EVANGELIO DEL DÍA 06 DE FEBRERO DE 2026

EVANGELIO DEL DÍA

Lectura del santo evangelio según san Marcos 

Marcos 6, 14-29

En aquel tiempo, como la fama de Jesús se había extendido tanto, llegó a oídos del rey Herodes el rumor de que Juan el Bautista había resucitado y sus poderes actuaban en Jesús. Otros decían que era Elías; y otros, que era un profeta, comparable a los antiguos. Pero Herodes insistía: “Es Juan, a quien yo le corté la cabeza, y que ha resucitado”.

Herodes había mandado apresar a Juan y lo había metido y encadenado en la cárcel.

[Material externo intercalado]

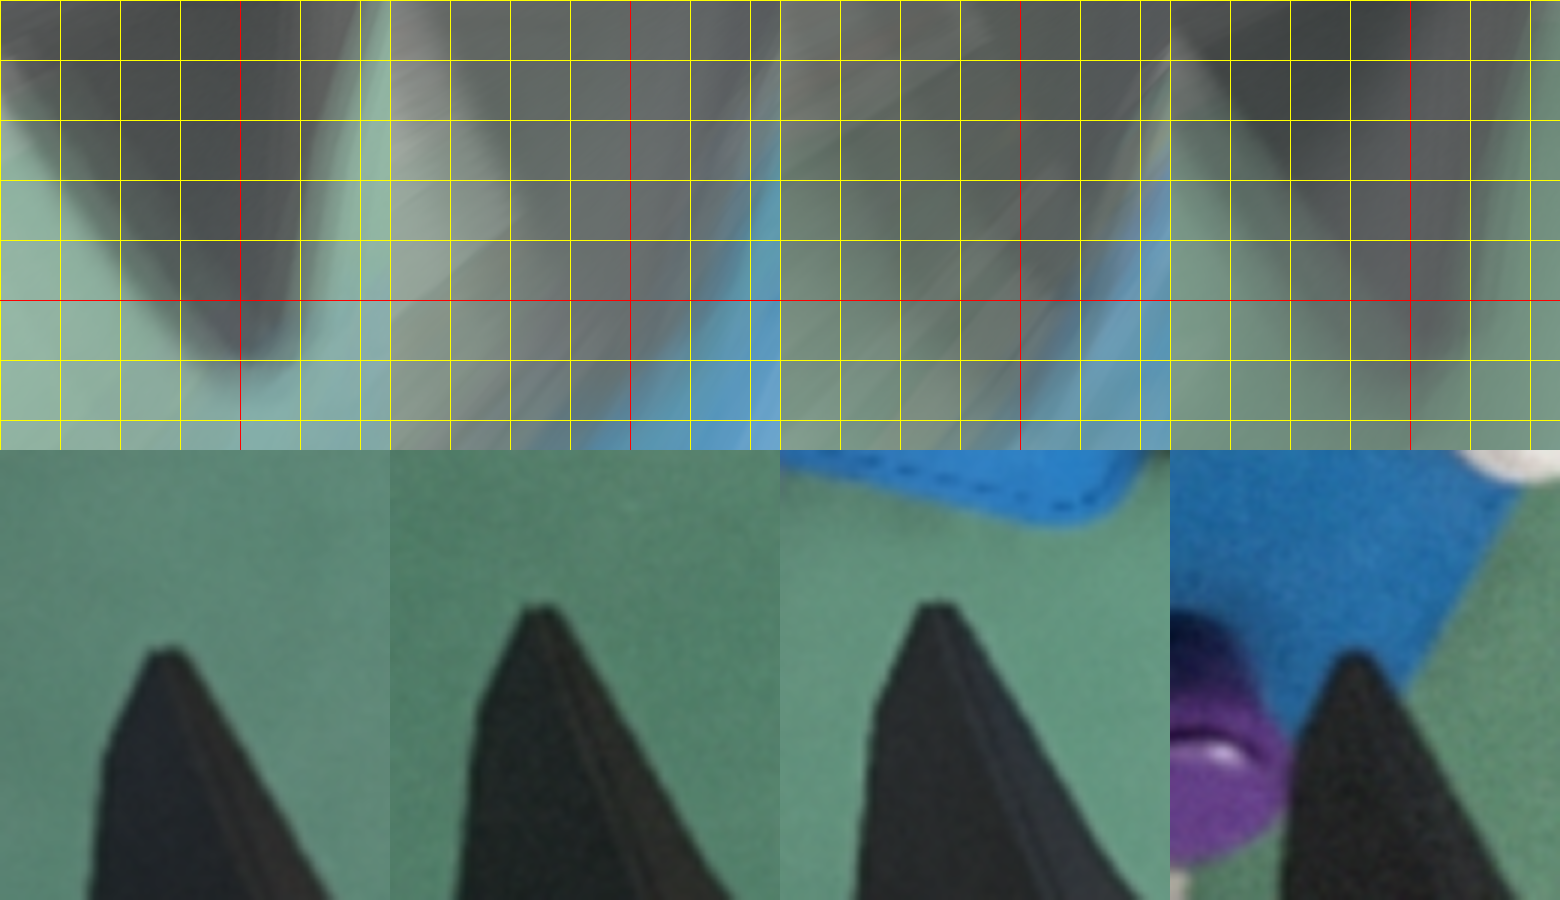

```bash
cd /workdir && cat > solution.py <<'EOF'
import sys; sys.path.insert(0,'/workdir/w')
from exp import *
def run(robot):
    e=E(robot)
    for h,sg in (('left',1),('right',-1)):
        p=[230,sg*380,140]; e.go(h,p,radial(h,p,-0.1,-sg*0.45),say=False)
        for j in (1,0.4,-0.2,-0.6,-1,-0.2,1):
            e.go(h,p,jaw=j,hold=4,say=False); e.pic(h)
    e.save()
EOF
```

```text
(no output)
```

Herodes se había casado con Herodías, esposa de su hermano Filipo, y Juan le decía: “No te está permitido tener por mujer a la esposa de tu hermano”. Por eso Herodes lo mandó encarcelar.

Herodías sentía por ello gran rencor contra Juan y quería quitarle la vida; pero no sabía cómo, porque Herodes miraba con respeto a Juan, pues sabía que era un hombre recto y santo, y lo tenía custodiado. Cuando lo oía hablar, quedaba desconcertado, pero le gustaba escucharlo.

La ocasión llegó cuando Herodes dio un banquete a su corte, a sus oficiales y a la gente principal de Galilea, con motivo de su cumpleaños. La hija de Herodías bailó durante la fiesta y su baile les gustó mucho a Herodes y a sus invitados. El rey le dijo entonces a la joven: “Pídeme lo que quieras y yo te lo daré”. Y le juró varias veces: “Te daré lo que me pidas, aunque sea la mitad de mi reino”.

Ella fue a preguntarle a su madre: “¿Qué le pido?” Su madre le contestó: “La cabeza de Juan el Bautista”. Volvió ella inmediatamente junto al rey y le dijo: “Quiero que me des ahora mismo, en una charola, la cabeza de Juan el Bautista”.

El rey se puso muy triste, pero debido a su juramento y a los convidados, no quiso desairar a la joven, y enseguida mandó a un verdugo que trajera la cabeza de Juan. El verdugo fue, lo decapitó en la cárcel, trajo la cabeza en una charola, se la entregó a la joven y ella se la entregó a su madre.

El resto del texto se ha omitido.